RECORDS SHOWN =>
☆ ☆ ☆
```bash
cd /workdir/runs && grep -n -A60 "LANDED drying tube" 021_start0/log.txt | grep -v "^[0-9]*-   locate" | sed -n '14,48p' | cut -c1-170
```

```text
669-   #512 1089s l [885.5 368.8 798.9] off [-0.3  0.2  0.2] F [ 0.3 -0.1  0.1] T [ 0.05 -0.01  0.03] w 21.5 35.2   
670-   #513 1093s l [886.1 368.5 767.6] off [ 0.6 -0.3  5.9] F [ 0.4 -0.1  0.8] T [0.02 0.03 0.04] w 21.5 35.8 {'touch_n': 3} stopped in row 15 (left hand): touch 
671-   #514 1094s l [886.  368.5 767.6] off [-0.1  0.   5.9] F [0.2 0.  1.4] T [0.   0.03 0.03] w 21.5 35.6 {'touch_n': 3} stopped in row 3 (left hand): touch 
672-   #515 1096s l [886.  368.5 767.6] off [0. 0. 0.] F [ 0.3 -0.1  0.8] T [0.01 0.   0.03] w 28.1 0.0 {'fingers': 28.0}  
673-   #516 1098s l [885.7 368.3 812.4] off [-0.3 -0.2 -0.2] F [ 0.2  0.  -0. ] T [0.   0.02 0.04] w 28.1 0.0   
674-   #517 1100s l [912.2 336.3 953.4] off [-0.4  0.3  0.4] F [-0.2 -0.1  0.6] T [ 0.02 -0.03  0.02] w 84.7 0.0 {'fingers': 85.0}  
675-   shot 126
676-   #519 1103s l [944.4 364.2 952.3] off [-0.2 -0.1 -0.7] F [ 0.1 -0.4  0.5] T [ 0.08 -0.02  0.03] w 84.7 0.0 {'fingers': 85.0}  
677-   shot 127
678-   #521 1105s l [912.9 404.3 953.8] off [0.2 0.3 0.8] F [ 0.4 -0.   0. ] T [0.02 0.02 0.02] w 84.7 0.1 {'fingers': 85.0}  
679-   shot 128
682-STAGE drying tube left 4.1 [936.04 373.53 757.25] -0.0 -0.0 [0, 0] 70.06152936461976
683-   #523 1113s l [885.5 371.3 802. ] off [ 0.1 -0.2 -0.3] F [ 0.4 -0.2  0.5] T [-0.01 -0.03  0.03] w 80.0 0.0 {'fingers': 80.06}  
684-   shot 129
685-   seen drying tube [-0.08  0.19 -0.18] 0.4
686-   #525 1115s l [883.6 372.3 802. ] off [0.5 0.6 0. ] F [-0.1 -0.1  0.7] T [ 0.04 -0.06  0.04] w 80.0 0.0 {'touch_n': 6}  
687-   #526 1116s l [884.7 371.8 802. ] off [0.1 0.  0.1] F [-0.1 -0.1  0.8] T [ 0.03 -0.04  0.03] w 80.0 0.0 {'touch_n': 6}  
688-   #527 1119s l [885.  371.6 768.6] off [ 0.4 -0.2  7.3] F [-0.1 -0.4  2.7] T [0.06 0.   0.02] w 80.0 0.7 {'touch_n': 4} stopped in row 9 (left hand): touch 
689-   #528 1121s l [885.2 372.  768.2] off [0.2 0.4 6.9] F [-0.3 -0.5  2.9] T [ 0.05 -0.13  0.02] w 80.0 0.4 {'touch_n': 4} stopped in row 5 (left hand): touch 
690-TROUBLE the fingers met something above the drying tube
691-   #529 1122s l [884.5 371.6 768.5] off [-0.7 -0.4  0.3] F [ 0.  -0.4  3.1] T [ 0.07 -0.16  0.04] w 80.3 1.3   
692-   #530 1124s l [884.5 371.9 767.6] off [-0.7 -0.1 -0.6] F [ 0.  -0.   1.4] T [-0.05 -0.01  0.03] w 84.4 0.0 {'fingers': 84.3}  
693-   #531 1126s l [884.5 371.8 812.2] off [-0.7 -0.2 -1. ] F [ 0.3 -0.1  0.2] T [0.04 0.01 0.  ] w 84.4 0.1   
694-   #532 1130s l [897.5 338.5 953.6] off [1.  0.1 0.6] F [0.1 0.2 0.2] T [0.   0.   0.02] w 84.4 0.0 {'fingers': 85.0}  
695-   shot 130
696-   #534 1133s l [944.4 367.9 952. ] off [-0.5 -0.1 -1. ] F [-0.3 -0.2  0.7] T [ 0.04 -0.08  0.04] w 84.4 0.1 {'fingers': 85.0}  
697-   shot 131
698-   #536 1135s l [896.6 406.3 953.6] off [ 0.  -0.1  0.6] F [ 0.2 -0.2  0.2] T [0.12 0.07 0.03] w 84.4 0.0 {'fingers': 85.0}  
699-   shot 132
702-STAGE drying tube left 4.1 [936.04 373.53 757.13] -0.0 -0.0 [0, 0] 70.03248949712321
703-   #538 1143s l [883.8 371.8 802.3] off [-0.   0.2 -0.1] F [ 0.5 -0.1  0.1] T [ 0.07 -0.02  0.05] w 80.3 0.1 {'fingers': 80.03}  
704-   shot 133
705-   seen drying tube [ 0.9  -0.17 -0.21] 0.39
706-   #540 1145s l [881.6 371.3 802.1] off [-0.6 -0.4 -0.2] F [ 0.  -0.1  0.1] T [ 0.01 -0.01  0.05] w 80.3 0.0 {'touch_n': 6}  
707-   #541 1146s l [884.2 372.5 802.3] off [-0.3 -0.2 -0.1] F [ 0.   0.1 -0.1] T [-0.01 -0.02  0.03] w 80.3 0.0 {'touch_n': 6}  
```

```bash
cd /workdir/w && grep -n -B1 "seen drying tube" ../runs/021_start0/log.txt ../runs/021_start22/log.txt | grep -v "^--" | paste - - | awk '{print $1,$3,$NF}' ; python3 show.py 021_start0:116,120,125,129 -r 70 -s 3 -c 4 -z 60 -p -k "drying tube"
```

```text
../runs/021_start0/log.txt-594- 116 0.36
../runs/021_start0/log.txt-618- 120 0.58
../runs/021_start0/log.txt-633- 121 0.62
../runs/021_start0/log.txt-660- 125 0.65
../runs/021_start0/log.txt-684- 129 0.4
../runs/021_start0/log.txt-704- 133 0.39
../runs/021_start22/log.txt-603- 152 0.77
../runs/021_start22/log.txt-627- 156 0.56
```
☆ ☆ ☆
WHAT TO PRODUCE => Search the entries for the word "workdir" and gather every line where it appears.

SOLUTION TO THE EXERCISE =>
cd /workdir/runs && grep -n -A60 "LANDED drying tube" 021_start0/log.txt | grep -v "^[0-9]*-   locate" | sed -n '14,48p' | cut -c1-170
cd /workdir/w && grep -n -B1 "seen drying tube" ../runs/021_start0/log.txt ../runs/021_start22/log.txt | grep -v "^--" | paste - - | awk '{print $1,$3,$NF}' ; python3 show.py 021_start0:116,120,125,129 -r 70 -s 3 -c 4 -z 60 -p -k "drying tube"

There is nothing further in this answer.